Everything he did made my feelings grow and I hated it. I hated these feelings for making me weak and open for any attack. I had to stay inside myself and hidden-but I couldn't do that with Thomas. No matter how hard I tried to.
"Wanna start some real drama?" He asked, smirking.
"Not really."
"Why not? Stir the pot. Let people see us together in public. Let's get things going!" He said, his smile growing.
"Drama isn't exactly fun," I groaned.
"It is when it's good drama. There are people who support you, Wendy. People who like you. People who know what really happened and can see it in the way you respond to everything. That waitress? She knows now too. That's why she was guilty. If we're going to hang out, I want people to know." He drove us to the most populated place where we were and parked. He offered his arm after he got out, went around, and opened my door.
"Join me in stirring the pot?" He asked, a mischievous smile on his face.
"Ugh. Fine!" I groaned.
"Yes!"
I took his arm and he pulled me up, into him. I stumbled a bit, and he caught me, wrapping me in his arms.
I coughed again, looking away.
"Are you blushing?"
"No."
"Mh hm."
"Shut up."
He let me go and I took his arm again. He walked us through to the park on the other side. "Wanna feed birds again? There's a place selling read right there! We can do that here." He sounded so giddy I couldn't say no.
He bought a loaf of bread and we went to a bench, across from a lady already surrounded my birds that were taking the bread off the ground.
I shook my head at Thomas as he excitedly got out bread and began tossing it on the ground. The mass of birds around the woman lessened as the stragglers, still hungry, came over to us.
We sat there until there were a bunch of birds around us too and we were half way through the loaf. The pieces we were using were small and one piece of bread fed a tons of birds. I got brave enough to put bread on my lap and let the birds hop up and eat from my lap and hands.
"Cool!" Thomas said, following me actions.
He put a piece of bread on my head and a bird hopped up and just sat there. I giggled and it flew away. We put the food all over each other and let the birds eat off of us. We laughed and giggled and chuckled and had a grand ol time.
After we finished our bag, finally, we left. Thomas drove us to McDonalds and got two cones-they had the best ice cream-and fries-The also had the best fries.

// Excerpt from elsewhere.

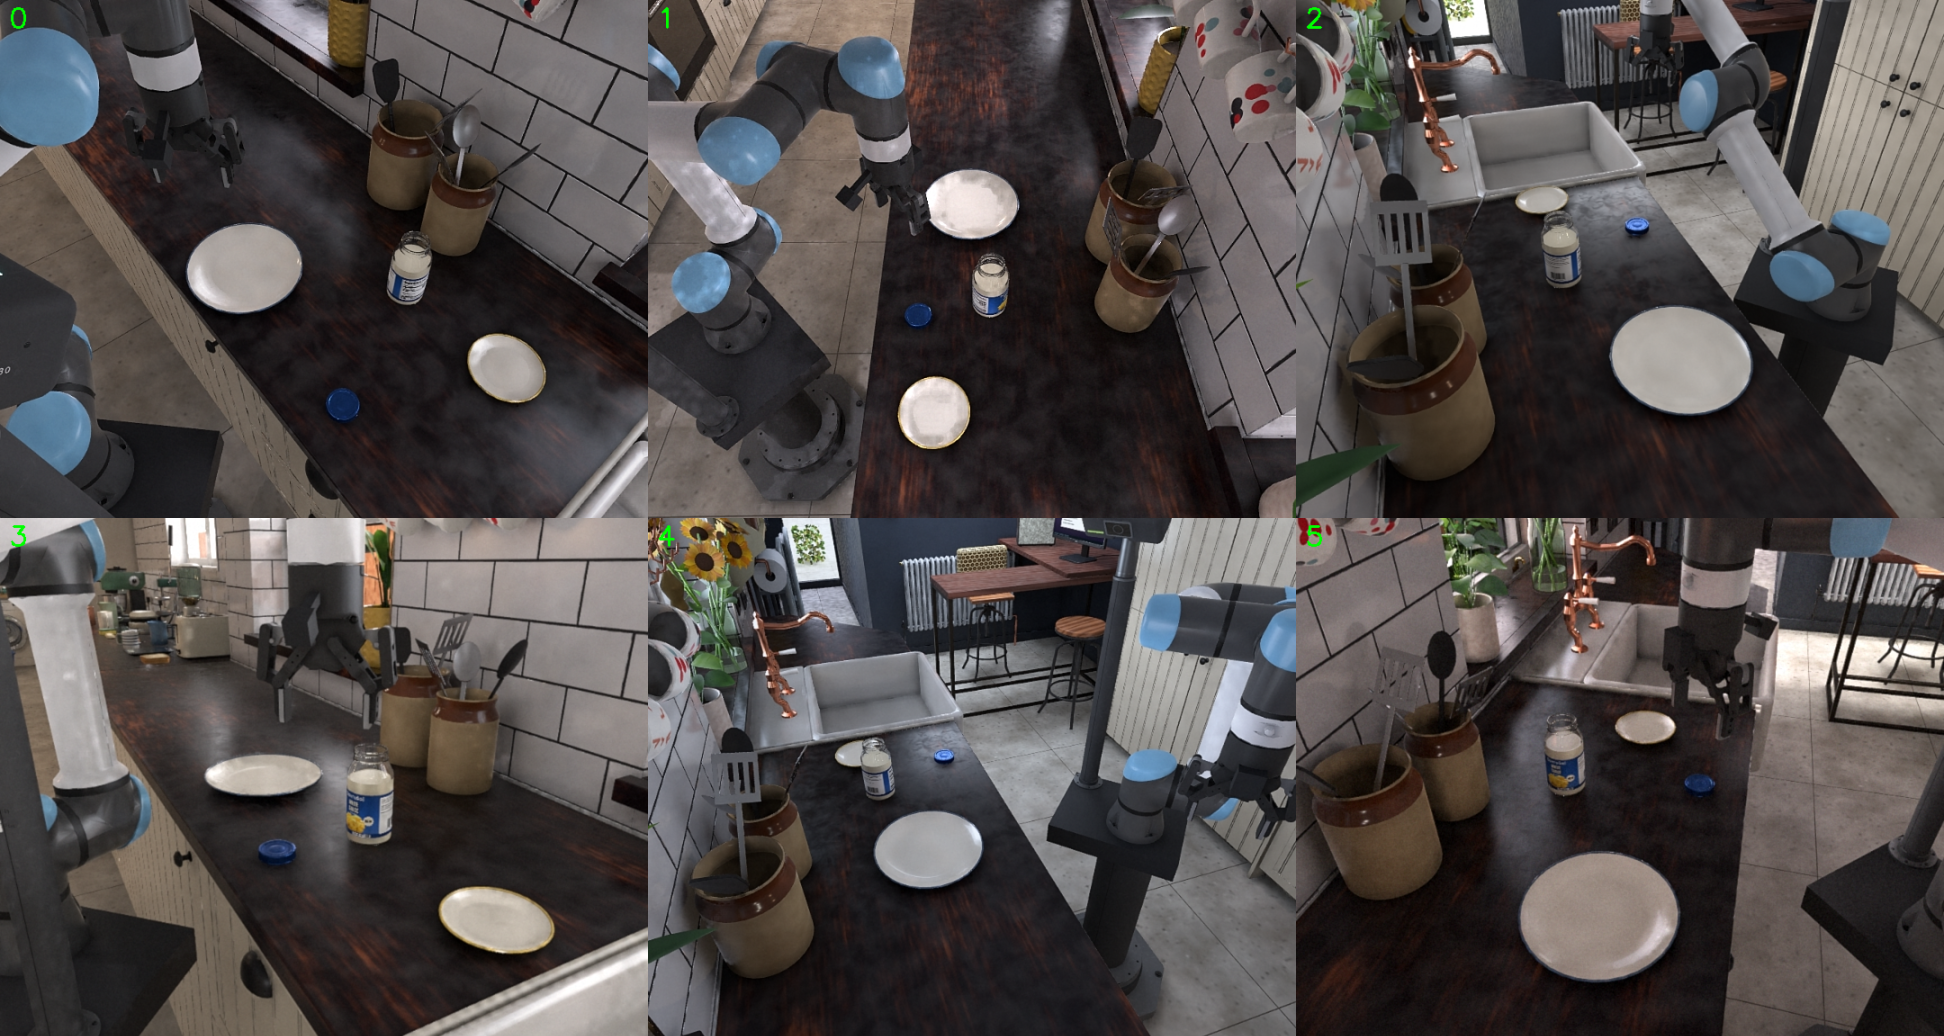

Both of us dipped our fries in the ice cream and ate them like that. We only ate once we parked, which happened to be in the McDonalds parking lot. I snuck out and got a Redbox movie. Then, after we are out food, we decided to go home.
"This place isn't far from my house. You can stay the night if you want. Why are you in Cali?" I asked.
"I was visiting with Dylan. But I'll be glad to stay the night."
He smiled at me and I rolled eyes.
"Come on Sangster. We have a lot of work to do," I said.
"Yes ma'am," he replied. I laughed and we took off.